I didn’t really care.
She didn’t know yet that I was likely going to go work in a doctor’s office and not the hospital at all, but she’d figure that out pretty quickly once I graduated.
“I did too.” She nodded her head. “My hope is to get in there with Dr. Bones. I hear he’s a good…teacher.”
I rolled my eyes.
“Dr. Bones doesn’t fuck students. He doesn’t even fuck other nurses or doctors. In fact, I’m not quite sure that he’s capable of even having sex,” I whispered to my best friend.
She rolled her eyes. “Yeah, but one can hope, can’t she?”
Yeah, one could hope.
We walked up the hallway to where the Critical Concepts class was—thank you to our small college for offering something brand new that no other nursing program in the country offered to their level four students—and I started to get lightheaded.
Yeah, the idea of critical care—of anything that even remotely had to do with blood and gore—gave me the heebie-jeebies.
I was determined not to let anyone know of my fear, though, even my best friend.
I stepped through the doorway and my stomach knotted.
Here goes nothing.
Chapter 2
If you don’t shut up, I’ll shove this stick down your throat.
-Why Tally shouldn’t be trusted with tongue depressors when she’s pissed.
Tally
“Sweet baby Jesus,” Hadley groaned. “We’re going to die. Literally, how can anyone make it through life like this?”
I agreed.
How were we going to make it through our days without falling into a puddle of goo at the feet of Dr. Tommy?
I didn’t think it was possible.
Well, not now that he was our freakin’ teacher as well.
Why he
was a teacher, on top of being a freakin’ doctor at the hospital, was beyond me.
But there he was. In our classroom. Showing off his freakin’ tattoos.

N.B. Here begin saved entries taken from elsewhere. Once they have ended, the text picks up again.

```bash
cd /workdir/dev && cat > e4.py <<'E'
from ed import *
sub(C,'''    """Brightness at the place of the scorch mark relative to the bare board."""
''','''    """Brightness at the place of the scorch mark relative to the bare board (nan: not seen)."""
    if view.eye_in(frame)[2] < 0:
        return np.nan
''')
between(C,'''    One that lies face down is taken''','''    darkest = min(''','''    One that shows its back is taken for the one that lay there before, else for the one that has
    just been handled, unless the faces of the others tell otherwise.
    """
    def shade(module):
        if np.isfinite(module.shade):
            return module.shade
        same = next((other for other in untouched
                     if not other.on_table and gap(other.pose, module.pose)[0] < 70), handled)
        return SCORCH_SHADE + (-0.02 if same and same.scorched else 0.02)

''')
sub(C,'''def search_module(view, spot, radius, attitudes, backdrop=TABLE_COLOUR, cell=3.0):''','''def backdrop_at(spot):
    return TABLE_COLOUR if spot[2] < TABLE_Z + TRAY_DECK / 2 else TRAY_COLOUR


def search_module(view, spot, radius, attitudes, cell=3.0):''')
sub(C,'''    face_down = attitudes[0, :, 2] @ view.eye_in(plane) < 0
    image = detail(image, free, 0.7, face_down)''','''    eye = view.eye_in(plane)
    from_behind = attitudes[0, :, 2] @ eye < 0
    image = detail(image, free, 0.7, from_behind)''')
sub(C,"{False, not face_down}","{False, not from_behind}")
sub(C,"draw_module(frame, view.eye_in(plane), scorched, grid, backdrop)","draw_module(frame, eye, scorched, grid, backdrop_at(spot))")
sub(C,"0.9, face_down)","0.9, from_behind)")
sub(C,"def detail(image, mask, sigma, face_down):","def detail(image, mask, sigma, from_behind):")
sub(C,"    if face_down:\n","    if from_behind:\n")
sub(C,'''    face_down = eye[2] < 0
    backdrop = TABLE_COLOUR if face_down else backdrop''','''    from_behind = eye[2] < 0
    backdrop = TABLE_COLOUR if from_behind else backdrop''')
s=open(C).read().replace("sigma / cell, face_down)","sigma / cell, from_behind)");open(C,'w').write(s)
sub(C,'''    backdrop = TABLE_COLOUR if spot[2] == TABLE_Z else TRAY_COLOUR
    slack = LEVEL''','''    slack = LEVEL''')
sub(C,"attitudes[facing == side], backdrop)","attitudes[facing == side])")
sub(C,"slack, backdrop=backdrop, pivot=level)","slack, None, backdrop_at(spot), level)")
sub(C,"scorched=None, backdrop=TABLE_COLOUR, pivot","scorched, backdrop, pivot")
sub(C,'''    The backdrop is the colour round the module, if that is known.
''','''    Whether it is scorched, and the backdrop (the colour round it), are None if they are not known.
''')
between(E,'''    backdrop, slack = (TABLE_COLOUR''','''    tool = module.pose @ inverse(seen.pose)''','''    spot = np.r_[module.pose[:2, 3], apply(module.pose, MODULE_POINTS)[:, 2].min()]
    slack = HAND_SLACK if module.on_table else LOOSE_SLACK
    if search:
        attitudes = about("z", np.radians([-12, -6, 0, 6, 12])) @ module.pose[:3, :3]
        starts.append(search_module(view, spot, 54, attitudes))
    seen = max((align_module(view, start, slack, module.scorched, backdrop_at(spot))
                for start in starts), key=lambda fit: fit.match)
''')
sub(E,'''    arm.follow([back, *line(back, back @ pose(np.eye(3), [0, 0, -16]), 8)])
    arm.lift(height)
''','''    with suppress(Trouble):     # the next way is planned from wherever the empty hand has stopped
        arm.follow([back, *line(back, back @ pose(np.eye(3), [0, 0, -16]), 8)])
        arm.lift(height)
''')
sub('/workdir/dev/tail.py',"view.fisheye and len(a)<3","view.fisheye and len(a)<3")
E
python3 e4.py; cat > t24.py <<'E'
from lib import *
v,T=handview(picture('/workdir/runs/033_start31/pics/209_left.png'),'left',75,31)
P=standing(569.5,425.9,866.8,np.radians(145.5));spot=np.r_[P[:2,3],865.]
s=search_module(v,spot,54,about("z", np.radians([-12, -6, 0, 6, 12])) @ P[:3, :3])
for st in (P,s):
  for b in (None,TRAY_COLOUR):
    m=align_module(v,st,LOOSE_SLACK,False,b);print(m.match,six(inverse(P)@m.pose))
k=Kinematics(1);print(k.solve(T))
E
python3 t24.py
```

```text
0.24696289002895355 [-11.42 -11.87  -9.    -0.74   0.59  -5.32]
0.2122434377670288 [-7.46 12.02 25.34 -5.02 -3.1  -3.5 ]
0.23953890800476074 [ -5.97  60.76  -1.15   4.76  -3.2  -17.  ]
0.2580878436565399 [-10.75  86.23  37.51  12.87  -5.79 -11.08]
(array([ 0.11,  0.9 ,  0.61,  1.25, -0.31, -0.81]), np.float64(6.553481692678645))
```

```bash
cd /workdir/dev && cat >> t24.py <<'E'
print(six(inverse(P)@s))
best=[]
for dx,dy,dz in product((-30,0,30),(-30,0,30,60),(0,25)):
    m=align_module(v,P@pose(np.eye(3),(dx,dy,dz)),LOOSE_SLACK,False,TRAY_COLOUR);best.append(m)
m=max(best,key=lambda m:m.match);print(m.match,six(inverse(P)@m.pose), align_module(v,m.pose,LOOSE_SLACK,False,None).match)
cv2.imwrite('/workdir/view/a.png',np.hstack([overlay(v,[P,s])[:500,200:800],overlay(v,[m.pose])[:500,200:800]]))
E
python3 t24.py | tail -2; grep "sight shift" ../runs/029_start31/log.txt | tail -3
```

“How is he allowed to show his tattoos?” the girl on the other side of us, Elba, asked. “We’re not allowed to show ours.”
“Is there something you ladies wish to discuss with the rest of the class?” Dr. Tommy drawled, bringing our attention to him.
“Uh,” I stalled. “I was asking if either one of them had a pen I could use. Mine’s no longer working.”
He started to stalk toward me, and I started to squirm in my chair.
Please don’t check my pen. Please don’t check my pen!
He didn’t check my pen.
No, instead he pulled a freakin’ pen out of his pocket, handed it to me, and waited while I tried to get my hands to work.
“T-thank you,” I murmured quietly, taking the pen gently.
His eyes were an intense blue. So freakin’ blue that they looked fake. They looked even bluer when you paired them with his tanned skin and black hair.
“Maybe next time you’ll be prepared for my class,” he murmured so softly that only Hadley and I could hear.
My face turned an intense shade of red, I was sure.
“I will. I’m sorry,” I mumbled.
We were supposed to have two pens. That’d been the instructions on the syllabus on the first day of class. Two pens. One blue, one black. Two pencils. Two highlighters. Two notebooks.
Two…in case one failed.
That’d been his instructions. Always be prepared. Bring two of everything. Always. Everything fails, so always have backup.
Gritting my teeth, I gave my friends a sideways look that clearly relayed that they were to behave, or I’d kill them, causing both of them to smile.
Elba was a very cute Latina girl who I met the first day of class, and she’d quickly become one of my very best friends. She was getting married in the fall after we graduated, and I was really happy for her.
“As I was saying before I was so rudely interrupted, your first clinical in the ER might be somewhat overwhelming. That’s to be expected. However, over time, you will learn the ropes, find your stride, and realize that it isn’t some big, scary place that will swallow you alive,” Dr. Tommy—I refused to call him Dr. Bones anymore—continued.